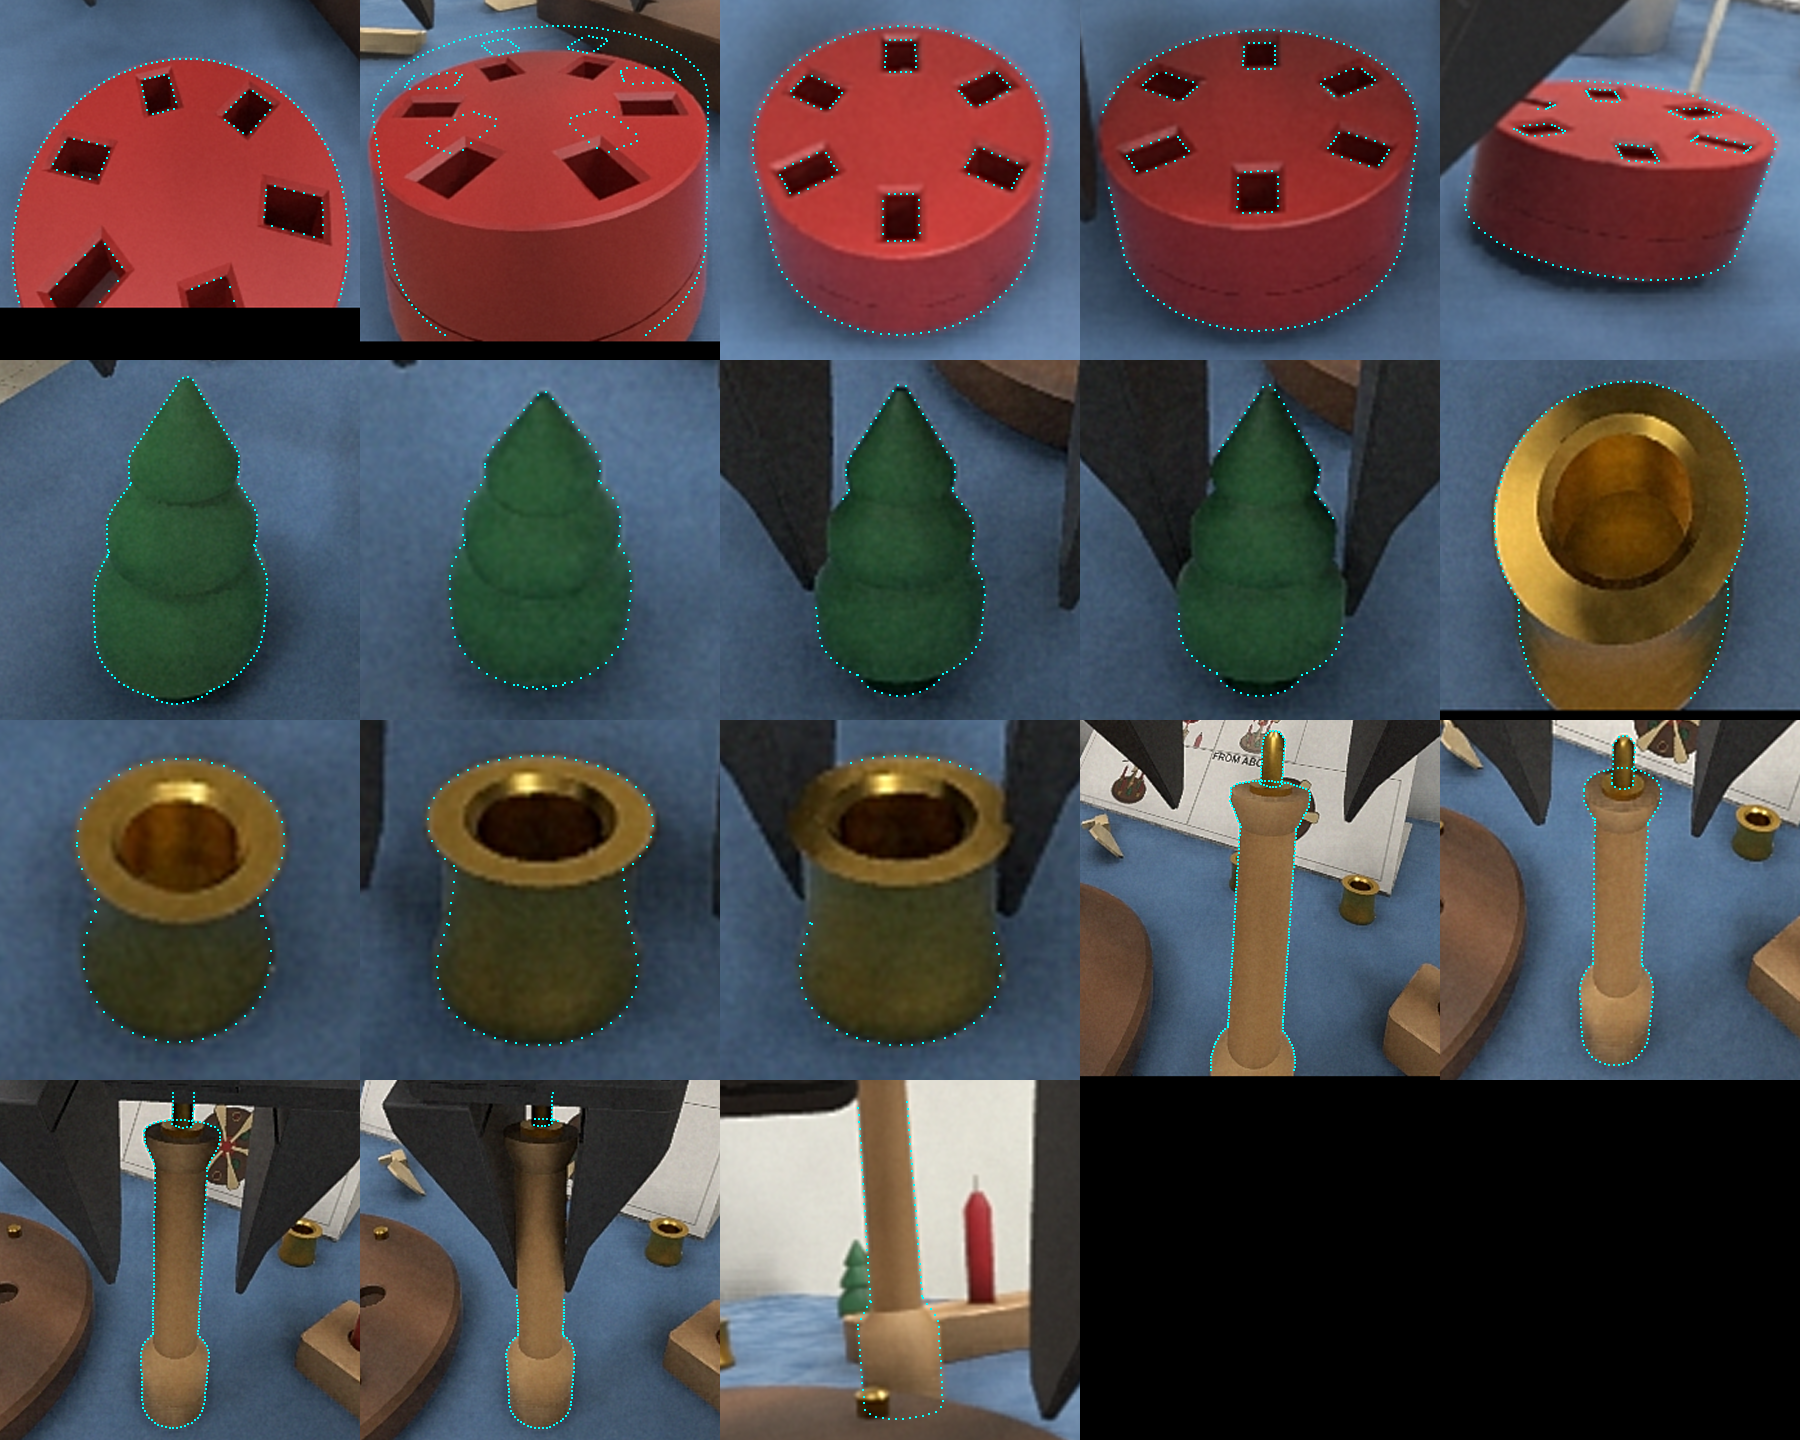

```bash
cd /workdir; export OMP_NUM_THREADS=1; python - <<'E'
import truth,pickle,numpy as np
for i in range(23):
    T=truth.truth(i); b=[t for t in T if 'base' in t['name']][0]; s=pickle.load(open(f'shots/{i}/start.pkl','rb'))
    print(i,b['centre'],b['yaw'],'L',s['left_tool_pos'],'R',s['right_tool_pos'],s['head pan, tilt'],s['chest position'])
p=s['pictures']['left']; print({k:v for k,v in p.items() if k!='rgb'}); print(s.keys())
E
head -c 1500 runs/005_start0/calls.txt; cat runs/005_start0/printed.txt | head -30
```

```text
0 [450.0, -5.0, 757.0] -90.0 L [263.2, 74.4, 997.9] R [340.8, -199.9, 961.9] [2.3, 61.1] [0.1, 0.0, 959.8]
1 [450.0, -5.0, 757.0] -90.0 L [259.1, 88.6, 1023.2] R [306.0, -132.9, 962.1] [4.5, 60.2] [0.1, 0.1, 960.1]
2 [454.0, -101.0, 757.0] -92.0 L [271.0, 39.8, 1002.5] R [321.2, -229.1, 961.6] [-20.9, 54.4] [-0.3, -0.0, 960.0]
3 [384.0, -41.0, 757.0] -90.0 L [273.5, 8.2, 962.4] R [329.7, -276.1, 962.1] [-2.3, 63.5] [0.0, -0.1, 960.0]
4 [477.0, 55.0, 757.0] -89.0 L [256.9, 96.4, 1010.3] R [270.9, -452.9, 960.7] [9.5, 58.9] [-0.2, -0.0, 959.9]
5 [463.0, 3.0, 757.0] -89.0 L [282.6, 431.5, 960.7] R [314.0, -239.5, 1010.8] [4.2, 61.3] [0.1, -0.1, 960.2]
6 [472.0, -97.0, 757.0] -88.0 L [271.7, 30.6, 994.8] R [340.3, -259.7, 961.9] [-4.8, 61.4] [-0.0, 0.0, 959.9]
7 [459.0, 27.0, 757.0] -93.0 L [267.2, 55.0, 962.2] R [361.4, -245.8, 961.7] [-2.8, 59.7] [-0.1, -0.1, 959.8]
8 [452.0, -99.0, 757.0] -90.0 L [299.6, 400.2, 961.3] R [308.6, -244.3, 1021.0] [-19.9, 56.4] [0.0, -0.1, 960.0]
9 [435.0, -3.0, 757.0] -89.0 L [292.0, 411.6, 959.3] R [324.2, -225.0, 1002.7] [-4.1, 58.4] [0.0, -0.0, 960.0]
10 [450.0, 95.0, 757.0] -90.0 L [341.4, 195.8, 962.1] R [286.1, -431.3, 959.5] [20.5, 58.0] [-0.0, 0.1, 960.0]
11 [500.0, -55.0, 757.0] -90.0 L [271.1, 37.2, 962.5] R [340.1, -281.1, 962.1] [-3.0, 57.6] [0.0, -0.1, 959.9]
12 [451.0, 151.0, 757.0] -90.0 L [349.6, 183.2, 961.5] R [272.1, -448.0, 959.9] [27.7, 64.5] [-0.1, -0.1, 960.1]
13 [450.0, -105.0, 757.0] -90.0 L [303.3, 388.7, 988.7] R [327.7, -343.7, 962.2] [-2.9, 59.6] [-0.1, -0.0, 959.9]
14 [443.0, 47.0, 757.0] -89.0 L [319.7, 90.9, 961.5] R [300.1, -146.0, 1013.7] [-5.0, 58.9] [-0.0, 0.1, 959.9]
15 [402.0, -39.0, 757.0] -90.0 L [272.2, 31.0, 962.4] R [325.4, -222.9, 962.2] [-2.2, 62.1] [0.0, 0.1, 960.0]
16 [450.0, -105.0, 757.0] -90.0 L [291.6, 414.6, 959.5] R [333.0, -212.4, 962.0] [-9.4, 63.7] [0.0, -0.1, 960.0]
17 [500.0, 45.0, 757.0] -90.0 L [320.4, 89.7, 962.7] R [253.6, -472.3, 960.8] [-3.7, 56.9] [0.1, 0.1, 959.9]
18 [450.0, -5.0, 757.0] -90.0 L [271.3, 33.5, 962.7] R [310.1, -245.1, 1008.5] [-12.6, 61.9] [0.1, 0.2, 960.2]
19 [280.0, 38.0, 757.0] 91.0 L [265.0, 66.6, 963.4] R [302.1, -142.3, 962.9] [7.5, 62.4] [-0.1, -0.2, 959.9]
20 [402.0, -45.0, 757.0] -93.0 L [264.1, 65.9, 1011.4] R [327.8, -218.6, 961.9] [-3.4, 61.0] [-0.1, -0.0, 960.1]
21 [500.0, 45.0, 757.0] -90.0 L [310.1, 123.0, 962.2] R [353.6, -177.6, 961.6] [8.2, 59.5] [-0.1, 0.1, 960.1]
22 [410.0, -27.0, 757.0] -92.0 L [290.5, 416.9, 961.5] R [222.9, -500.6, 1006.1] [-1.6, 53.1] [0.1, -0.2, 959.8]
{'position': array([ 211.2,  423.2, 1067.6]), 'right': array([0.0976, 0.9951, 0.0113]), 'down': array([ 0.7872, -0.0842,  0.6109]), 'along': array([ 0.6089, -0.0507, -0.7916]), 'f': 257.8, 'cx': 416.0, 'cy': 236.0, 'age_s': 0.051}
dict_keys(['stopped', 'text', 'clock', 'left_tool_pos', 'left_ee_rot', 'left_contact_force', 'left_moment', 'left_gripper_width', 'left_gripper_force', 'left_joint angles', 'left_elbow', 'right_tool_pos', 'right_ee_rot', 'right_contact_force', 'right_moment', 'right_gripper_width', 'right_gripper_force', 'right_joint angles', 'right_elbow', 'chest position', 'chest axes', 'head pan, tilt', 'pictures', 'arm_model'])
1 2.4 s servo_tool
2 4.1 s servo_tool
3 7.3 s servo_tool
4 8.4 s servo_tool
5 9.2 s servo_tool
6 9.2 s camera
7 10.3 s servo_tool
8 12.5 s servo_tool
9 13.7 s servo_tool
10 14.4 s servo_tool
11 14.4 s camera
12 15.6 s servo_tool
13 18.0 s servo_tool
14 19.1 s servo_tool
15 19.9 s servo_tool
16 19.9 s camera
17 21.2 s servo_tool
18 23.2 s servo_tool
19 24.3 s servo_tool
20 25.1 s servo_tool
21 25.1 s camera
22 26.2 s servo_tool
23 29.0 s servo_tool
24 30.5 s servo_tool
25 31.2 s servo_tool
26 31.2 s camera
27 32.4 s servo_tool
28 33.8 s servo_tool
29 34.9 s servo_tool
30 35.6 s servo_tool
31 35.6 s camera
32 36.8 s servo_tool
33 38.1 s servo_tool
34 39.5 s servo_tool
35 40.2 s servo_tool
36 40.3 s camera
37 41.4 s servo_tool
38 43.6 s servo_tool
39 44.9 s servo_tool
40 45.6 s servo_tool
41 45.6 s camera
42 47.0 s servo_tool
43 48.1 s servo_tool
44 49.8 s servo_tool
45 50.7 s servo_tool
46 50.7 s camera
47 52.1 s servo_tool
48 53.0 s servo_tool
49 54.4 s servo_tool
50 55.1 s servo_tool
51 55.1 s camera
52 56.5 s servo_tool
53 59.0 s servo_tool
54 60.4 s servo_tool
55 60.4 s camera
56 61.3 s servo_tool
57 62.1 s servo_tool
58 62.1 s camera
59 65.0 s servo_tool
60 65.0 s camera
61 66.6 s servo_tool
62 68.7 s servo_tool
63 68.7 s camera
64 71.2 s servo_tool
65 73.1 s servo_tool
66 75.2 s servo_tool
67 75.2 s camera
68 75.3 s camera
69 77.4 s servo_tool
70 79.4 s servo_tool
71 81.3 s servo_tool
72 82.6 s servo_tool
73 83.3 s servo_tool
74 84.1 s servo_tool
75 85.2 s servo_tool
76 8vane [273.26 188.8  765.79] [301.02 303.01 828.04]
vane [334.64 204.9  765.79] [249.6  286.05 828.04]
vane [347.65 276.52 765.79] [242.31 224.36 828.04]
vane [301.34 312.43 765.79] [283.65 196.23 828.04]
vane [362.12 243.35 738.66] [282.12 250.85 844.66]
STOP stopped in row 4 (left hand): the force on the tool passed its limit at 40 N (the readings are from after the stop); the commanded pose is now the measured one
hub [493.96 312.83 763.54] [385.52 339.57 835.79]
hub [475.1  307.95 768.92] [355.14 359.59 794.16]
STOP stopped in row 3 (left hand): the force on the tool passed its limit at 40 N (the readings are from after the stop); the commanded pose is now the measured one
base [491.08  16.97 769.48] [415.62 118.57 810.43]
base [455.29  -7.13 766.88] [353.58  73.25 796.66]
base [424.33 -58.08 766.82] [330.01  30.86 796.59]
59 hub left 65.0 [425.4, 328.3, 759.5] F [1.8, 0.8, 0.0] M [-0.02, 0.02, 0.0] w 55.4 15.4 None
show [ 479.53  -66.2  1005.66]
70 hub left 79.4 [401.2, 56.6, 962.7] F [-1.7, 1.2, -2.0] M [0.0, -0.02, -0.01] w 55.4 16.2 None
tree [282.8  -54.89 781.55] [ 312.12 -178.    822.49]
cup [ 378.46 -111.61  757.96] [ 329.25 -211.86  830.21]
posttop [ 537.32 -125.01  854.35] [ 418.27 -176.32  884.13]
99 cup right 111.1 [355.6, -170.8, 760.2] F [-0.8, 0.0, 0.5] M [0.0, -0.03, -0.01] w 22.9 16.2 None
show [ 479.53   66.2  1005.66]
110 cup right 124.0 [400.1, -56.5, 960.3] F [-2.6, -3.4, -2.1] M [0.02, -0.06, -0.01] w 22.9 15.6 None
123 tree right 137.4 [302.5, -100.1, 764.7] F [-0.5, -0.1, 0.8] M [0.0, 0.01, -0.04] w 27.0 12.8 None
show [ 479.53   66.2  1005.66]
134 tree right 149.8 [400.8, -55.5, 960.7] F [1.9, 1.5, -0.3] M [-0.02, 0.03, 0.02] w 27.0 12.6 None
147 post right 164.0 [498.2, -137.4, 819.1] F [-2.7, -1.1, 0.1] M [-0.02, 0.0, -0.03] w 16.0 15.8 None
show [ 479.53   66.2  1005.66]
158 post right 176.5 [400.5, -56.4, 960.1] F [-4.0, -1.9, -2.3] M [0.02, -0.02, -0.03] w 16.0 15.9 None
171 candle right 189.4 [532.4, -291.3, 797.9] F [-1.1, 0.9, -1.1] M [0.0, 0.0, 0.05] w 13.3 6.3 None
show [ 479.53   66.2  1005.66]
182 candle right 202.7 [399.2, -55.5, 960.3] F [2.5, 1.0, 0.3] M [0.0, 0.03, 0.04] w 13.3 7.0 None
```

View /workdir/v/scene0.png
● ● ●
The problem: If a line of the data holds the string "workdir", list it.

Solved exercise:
cd /workdir; export OMP_NUM_THREADS=1; python - <<'E'
View /workdir/v/scene0.png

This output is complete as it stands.